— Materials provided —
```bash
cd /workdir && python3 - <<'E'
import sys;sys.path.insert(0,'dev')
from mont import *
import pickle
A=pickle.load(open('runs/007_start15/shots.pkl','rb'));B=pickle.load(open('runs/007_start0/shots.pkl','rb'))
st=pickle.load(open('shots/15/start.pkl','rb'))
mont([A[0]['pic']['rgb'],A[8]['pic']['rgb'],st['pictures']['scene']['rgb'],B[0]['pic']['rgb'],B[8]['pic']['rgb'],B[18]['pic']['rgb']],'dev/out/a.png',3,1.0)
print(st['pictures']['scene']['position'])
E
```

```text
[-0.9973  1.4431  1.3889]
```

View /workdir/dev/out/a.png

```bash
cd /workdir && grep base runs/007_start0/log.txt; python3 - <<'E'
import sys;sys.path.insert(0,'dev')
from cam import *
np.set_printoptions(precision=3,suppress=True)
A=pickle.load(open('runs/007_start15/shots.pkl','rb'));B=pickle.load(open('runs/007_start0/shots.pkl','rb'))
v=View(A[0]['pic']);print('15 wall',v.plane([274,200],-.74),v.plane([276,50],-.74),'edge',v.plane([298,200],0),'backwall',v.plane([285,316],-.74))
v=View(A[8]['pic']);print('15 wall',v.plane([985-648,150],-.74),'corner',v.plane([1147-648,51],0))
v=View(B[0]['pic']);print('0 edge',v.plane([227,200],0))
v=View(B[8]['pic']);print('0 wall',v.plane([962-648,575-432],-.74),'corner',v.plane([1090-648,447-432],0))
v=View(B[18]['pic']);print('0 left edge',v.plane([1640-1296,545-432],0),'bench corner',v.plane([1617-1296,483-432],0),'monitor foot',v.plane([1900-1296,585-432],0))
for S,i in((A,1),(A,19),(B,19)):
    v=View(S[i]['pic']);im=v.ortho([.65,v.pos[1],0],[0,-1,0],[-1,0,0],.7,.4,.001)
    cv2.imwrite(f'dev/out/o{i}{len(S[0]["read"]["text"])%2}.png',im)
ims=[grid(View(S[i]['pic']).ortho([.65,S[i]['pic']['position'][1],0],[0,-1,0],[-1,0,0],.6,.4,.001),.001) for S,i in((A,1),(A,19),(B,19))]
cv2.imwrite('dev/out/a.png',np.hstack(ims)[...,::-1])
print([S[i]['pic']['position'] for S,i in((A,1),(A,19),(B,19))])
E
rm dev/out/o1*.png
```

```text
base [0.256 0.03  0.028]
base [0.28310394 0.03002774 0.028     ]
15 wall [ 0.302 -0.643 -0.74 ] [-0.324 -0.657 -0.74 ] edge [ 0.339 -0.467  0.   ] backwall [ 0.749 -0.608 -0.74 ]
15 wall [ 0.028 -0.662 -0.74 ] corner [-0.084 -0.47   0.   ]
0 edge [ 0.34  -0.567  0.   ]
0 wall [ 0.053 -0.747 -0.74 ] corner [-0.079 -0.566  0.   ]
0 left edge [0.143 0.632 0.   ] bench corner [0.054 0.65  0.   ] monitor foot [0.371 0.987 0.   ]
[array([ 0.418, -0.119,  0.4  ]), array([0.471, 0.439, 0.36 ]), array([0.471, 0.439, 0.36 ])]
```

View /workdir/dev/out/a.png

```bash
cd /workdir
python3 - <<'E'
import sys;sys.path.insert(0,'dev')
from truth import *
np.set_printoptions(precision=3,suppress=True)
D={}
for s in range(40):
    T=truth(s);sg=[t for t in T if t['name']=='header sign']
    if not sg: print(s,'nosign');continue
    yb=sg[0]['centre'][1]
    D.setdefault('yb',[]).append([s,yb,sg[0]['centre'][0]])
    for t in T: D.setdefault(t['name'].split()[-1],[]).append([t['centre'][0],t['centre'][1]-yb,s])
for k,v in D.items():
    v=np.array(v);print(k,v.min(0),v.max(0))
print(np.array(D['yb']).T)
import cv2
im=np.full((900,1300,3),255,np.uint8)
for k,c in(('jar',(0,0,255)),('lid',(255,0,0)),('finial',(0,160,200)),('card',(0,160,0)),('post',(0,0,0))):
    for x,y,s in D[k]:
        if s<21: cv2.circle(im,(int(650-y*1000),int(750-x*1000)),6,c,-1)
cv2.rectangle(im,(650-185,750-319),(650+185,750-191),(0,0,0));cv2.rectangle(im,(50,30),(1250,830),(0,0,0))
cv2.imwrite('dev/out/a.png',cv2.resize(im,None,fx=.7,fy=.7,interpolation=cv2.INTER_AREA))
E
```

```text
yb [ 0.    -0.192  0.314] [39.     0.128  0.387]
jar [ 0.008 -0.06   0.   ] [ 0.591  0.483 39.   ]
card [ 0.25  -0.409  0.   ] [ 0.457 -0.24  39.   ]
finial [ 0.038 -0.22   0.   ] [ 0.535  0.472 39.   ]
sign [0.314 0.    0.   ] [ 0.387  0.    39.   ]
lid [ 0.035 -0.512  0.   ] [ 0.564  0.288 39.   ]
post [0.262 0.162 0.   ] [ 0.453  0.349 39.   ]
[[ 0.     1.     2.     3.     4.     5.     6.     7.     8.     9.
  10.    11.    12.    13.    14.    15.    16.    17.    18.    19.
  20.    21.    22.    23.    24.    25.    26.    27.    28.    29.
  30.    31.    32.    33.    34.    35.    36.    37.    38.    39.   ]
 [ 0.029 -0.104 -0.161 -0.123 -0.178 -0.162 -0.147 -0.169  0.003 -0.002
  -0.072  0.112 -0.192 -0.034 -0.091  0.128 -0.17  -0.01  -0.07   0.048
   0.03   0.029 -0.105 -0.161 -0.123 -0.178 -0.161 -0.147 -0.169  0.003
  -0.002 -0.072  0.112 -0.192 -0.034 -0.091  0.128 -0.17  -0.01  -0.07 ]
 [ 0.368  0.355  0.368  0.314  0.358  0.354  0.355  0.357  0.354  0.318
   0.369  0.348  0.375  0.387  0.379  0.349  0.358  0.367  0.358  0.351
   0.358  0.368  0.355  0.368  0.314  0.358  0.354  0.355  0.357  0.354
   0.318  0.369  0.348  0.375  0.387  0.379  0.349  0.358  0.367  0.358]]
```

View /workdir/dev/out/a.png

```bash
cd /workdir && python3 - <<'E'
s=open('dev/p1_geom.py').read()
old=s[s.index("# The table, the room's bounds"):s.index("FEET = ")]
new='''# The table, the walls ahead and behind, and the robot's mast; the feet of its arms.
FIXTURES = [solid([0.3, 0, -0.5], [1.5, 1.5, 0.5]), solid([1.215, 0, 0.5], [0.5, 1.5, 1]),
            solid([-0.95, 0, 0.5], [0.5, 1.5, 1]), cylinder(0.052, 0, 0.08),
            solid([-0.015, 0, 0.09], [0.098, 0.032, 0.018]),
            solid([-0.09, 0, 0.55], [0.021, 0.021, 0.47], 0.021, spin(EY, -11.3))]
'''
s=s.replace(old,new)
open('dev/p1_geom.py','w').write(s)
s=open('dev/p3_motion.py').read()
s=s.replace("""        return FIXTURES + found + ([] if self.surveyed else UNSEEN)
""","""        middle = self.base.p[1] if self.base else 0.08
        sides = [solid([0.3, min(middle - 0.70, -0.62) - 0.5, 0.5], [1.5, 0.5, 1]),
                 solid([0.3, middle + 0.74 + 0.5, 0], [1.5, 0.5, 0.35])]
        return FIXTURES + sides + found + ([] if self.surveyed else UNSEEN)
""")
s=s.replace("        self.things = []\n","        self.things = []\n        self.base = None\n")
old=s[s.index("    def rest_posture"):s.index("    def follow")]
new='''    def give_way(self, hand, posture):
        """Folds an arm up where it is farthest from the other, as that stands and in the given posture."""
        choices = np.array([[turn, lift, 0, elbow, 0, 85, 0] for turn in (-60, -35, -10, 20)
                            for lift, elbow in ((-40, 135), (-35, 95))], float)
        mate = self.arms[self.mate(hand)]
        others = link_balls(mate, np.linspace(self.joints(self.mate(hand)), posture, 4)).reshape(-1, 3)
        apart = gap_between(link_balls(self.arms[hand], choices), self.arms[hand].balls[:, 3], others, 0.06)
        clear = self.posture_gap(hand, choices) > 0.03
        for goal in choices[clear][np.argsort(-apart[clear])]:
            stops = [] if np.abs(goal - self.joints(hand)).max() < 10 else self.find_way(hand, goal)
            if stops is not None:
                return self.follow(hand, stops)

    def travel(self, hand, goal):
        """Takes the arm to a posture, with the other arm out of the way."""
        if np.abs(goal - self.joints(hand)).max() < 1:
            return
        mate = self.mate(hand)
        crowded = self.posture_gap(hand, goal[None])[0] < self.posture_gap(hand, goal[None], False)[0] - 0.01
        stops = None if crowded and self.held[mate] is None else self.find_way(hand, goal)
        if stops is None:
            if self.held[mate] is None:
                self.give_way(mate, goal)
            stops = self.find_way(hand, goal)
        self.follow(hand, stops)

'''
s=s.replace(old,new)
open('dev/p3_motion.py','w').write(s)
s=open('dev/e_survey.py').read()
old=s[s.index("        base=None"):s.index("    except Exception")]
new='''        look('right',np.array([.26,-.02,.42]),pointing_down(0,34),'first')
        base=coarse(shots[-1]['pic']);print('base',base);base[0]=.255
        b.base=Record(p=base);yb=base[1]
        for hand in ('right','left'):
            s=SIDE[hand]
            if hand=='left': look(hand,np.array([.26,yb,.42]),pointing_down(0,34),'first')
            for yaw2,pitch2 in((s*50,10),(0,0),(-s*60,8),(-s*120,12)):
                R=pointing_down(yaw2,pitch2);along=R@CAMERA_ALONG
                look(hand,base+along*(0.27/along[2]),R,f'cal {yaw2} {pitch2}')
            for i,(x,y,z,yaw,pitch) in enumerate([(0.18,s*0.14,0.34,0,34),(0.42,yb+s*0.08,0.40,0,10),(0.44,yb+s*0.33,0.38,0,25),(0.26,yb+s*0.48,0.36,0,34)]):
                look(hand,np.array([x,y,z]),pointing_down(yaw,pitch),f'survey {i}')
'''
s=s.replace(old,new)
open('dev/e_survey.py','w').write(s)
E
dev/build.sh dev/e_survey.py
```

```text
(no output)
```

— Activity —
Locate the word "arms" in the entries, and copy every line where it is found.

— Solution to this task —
new='''# The table, the walls ahead and behind, and the robot's mast; the feet of its arms.
        mate = self.arms[self.mate(hand)]
        apart = gap_between(link_balls(self.arms[hand], choices), self.arms[hand].balls[:, 3], others, 0.06)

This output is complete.